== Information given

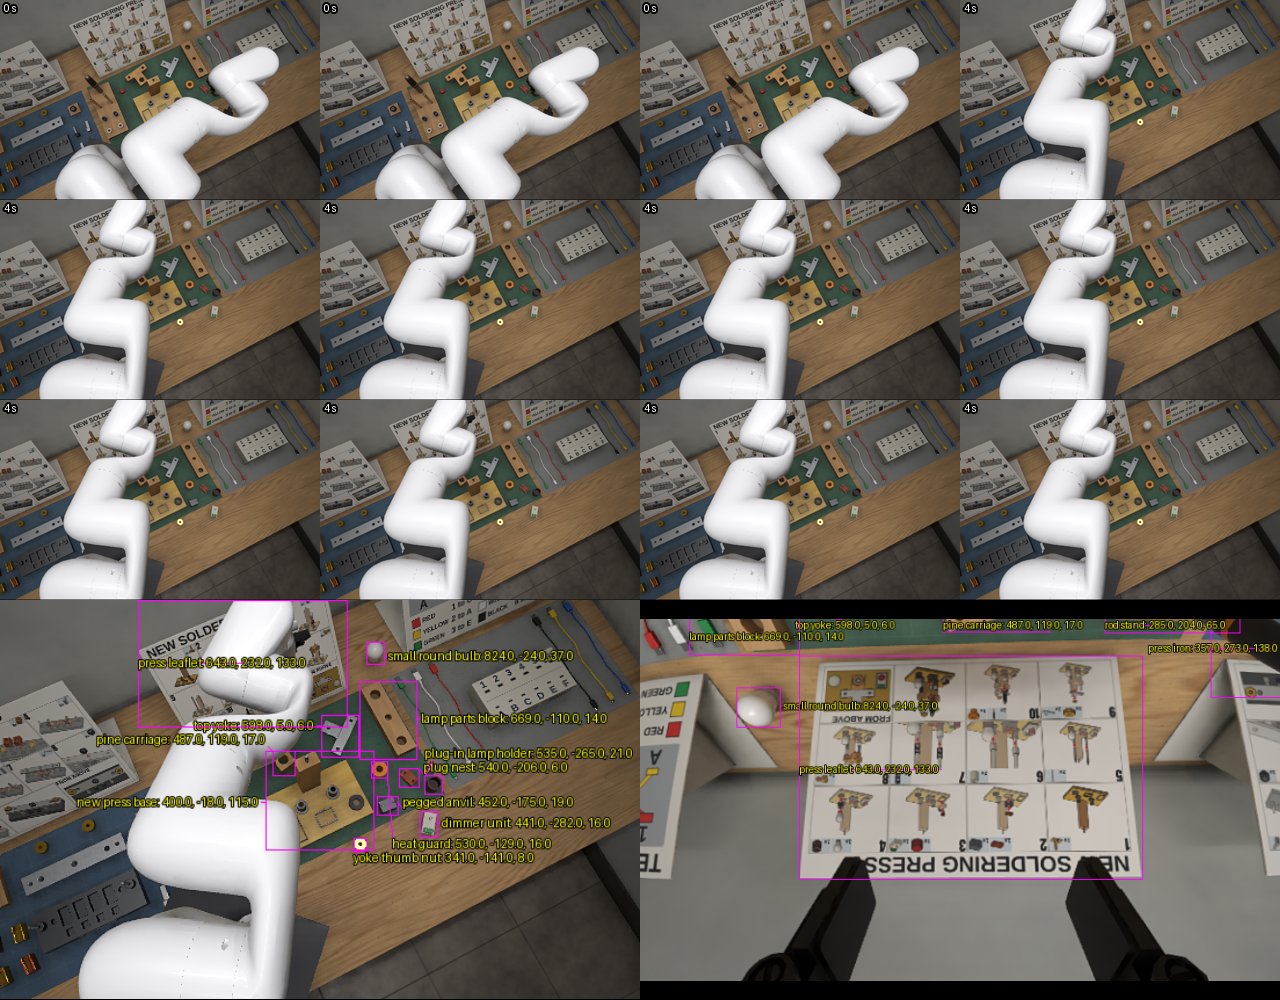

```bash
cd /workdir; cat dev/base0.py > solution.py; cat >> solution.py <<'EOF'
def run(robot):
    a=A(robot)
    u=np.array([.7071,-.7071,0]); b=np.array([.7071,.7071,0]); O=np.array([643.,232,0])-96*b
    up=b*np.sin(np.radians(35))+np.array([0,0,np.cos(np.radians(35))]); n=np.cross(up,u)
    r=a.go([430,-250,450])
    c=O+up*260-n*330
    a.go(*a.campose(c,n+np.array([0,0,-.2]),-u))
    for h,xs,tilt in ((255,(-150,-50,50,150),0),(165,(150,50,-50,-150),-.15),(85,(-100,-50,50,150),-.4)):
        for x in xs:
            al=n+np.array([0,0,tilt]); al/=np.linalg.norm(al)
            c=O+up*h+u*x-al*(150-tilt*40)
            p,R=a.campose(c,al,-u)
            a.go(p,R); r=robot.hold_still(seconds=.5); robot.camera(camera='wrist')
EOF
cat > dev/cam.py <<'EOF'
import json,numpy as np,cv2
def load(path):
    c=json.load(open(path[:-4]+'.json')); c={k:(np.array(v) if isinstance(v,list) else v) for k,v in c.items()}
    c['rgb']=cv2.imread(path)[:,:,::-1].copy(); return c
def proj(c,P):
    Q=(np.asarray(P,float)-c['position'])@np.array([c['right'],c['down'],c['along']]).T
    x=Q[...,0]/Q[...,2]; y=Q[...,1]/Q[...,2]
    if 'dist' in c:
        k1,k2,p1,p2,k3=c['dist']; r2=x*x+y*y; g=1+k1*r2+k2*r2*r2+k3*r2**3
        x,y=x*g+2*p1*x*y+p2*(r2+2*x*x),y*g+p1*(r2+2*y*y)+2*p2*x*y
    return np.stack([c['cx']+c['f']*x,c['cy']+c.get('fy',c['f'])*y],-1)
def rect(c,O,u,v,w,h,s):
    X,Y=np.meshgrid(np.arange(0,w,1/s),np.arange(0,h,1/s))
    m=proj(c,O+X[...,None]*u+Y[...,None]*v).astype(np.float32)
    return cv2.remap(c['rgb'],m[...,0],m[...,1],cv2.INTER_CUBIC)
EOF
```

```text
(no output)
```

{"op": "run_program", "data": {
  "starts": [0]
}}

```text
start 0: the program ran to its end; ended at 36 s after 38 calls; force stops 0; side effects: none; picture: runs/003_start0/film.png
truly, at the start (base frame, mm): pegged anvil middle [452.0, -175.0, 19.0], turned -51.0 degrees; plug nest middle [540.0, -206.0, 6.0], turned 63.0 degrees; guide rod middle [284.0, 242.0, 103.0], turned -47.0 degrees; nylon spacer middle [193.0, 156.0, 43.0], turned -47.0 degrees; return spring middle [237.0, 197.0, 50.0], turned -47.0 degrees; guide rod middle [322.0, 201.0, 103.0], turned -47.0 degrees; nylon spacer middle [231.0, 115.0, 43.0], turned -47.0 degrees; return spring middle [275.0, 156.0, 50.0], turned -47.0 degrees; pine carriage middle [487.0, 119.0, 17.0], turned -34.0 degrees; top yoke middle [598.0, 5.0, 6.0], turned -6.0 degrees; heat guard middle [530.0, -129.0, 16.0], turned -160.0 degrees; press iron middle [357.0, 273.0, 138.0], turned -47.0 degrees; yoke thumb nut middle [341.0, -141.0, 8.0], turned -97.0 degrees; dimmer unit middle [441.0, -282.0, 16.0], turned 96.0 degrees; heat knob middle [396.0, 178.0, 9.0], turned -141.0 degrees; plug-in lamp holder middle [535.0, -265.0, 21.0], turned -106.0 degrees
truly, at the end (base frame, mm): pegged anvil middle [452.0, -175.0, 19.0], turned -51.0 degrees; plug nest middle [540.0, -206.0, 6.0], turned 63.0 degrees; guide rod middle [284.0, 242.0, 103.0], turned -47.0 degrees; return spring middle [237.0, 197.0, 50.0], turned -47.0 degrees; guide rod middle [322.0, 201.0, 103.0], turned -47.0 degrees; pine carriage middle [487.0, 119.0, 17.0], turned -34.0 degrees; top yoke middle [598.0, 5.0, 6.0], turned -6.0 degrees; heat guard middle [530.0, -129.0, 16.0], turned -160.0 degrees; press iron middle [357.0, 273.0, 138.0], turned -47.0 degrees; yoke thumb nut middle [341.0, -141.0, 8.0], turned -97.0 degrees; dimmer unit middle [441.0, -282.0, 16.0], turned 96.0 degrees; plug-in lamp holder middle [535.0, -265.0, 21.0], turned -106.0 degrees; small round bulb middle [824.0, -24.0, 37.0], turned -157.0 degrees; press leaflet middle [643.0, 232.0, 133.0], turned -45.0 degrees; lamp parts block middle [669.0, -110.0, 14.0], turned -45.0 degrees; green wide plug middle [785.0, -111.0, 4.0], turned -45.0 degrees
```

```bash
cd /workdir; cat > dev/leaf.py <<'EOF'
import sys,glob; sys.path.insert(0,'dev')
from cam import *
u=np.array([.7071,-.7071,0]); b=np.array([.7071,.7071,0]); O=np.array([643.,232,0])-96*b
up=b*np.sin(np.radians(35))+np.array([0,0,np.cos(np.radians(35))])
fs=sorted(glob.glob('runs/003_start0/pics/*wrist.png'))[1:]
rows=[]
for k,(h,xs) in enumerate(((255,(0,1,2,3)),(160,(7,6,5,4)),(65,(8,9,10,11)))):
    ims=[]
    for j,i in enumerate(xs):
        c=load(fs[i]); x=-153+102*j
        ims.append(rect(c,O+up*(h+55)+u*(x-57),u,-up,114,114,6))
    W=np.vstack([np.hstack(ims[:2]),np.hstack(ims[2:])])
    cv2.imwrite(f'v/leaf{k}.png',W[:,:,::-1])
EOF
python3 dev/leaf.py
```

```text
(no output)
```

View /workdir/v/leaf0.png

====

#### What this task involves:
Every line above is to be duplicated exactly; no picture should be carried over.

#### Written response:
```bash
cd /workdir; cat dev/base0.py > solution.py; cat >> solution.py <<'EOF'
def run(robot):
    a=A(robot)
    u=np.array([.7071,-.7071,0]); b=np.array([.7071,.7071,0]); O=np.array([643.,232,0])-96*b
    up=b*np.sin(np.radians(35))+np.array([0,0,np.cos(np.radians(35))]); n=np.cross(up,u)
    r=a.go([430,-250,450])
    c=O+up*260-n*330
    a.go(*a.campose(c,n+np.array([0,0,-.2]),-u))
    for h,xs,tilt in ((255,(-150,-50,50,150),0),(165,(150,50,-50,-150),-.15),(85,(-100,-50,50,150),-.4)):
        for x in xs:
            al=n+np.array([0,0,tilt]); al/=np.linalg.norm(al)
            c=O+up*h+u*x-al*(150-tilt*40)
            p,R=a.campose(c,al,-u)
            a.go(p,R); r=robot.hold_still(seconds=.5); robot.camera(camera='wrist')
EOF
cat > dev/cam.py <<'EOF'
import json,numpy as np,cv2
def load(path):
    c=json.load(open(path[:-4]+'.json')); c={k:(np.array(v) if isinstance(v,list) else v) for k,v in c.items()}
    c['rgb']=cv2.imread(path)[:,:,::-1].copy(); return c
def proj(c,P):
    Q=(np.asarray(P,float)-c['position'])@np.array([c['right'],c['down'],c['along']]).T
    x=Q[...,0]/Q[...,2]; y=Q[...,1]/Q[...,2]
    if 'dist' in c:
        k1,k2,p1,p2,k3=c['dist']; r2=x*x+y*y; g=1+k1*r2+k2*r2*r2+k3*r2**3
        x,y=x*g+2*p1*x*y+p2*(r2+2*x*x),y*g+p1*(r2+2*y*y)+2*p2*x*y
    return np.stack([c['cx']+c['f']*x,c['cy']+c.get('fy',c['f'])*y],-1)
def rect(c,O,u,v,w,h,s):
    X,Y=np.meshgrid(np.arange(0,w,1/s),np.arange(0,h,1/s))
    m=proj(c,O+X[...,None]*u+Y[...,None]*v).astype(np.float32)
    return cv2.remap(c['rgb'],m[...,0],m[...,1],cv2.INTER_CUBIC)
EOF
```

```text
(no output)
```

{"op": "run_program", "data": {
  "starts": [0]
}}

```text
start 0: the program ran to its end; ended at 36 s after 38 calls; force stops 0; side effects: none; picture: runs/003_start0/film.png
truly, at the start (base frame, mm): pegged anvil middle [452.0, -175.0, 19.0], turned -51.0 degrees; plug nest middle [540.0, -206.0, 6.0], turned 63.0 degrees; guide rod middle [284.0, 242.0, 103.0], turned -47.0 degrees; nylon spacer middle [193.0, 156.0, 43.0], turned -47.0 degrees; return spring middle [237.0, 197.0, 50.0], turned -47.0 degrees; guide rod middle [322.0, 201.0, 103.0], turned -47.0 degrees; nylon spacer middle [231.0, 115.0, 43.0], turned -47.0 degrees; return spring middle [275.0, 156.0, 50.0], turned -47.0 degrees; pine carriage middle [487.0, 119.0, 17.0], turned -34.0 degrees; top yoke middle [598.0, 5.0, 6.0], turned -6.0 degrees; heat guard middle [530.0, -129.0, 16.0], turned -160.0 degrees; press iron middle [357.0, 273.0, 138.0], turned -47.0 degrees; yoke thumb nut middle [341.0, -141.0, 8.0], turned -97.0 degrees; dimmer unit middle [441.0, -282.0, 16.0], turned 96.0 degrees; heat knob middle [396.0, 178.0, 9.0], turned -141.0 degrees; plug-in lamp holder middle [535.0, -265.0, 21.0], turned -106.0 degrees
truly, at the end (base frame, mm): pegged anvil middle [452.0, -175.0, 19.0], turned -51.0 degrees; plug nest middle [540.0, -206.0, 6.0], turned 63.0 degrees; guide rod middle [284.0, 242.0, 103.0], turned -47.0 degrees; return spring middle [237.0, 197.0, 50.0], turned -47.0 degrees; guide rod middle [322.0, 201.0, 103.0], turned -47.0 degrees; pine carriage middle [487.0, 119.0, 17.0], turned -34.0 degrees; top yoke middle [598.0, 5.0, 6.0], turned -6.0 degrees; heat guard middle [530.0, -129.0, 16.0], turned -160.0 degrees; press iron middle [357.0, 273.0, 138.0], turned -47.0 degrees; yoke thumb nut middle [341.0, -141.0, 8.0], turned -97.0 degrees; dimmer unit middle [441.0, -282.0, 16.0], turned 96.0 degrees; plug-in lamp holder middle [535.0, -265.0, 21.0], turned -106.0 degrees; small round bulb middle [824.0, -24.0, 37.0], turned -157.0 degrees; press leaflet middle [643.0, 232.0, 133.0], turned -45.0 degrees; lamp parts block middle [669.0, -110.0, 14.0], turned -45.0 degrees; green wide plug middle [785.0, -111.0, 4.0], turned -45.0 degrees
```

```bash
cd /workdir; cat > dev/leaf.py <<'EOF'
import sys,glob; sys.path.insert(0,'dev')
from cam import *
u=np.array([.7071,-.7071,0]); b=np.array([.7071,.7071,0]); O=np.array([643.,232,0])-96*b
up=b*np.sin(np.radians(35))+np.array([0,0,np.cos(np.radians(35))])
fs=sorted(glob.glob('runs/003_start0/pics/*wrist.png'))[1:]
rows=[]
for k,(h,xs) in enumerate(((255,(0,1,2,3)),(160,(7,6,5,4)),(65,(8,9,10,11)))):
    ims=[]
    for j,i in enumerate(xs):
        c=load(fs[i]); x=-153+102*j
        ims.append(rect(c,O+up*(h+55)+u*(x-57),u,-up,114,114,6))
    W=np.vstack([np.hstack(ims[:2]),np.hstack(ims[2:])])
    cv2.imwrite(f'v/leaf{k}.png',W[:,:,::-1])
EOF
python3 dev/leaf.py
```

```text
(no output)
```

View /workdir/v/leaf0.png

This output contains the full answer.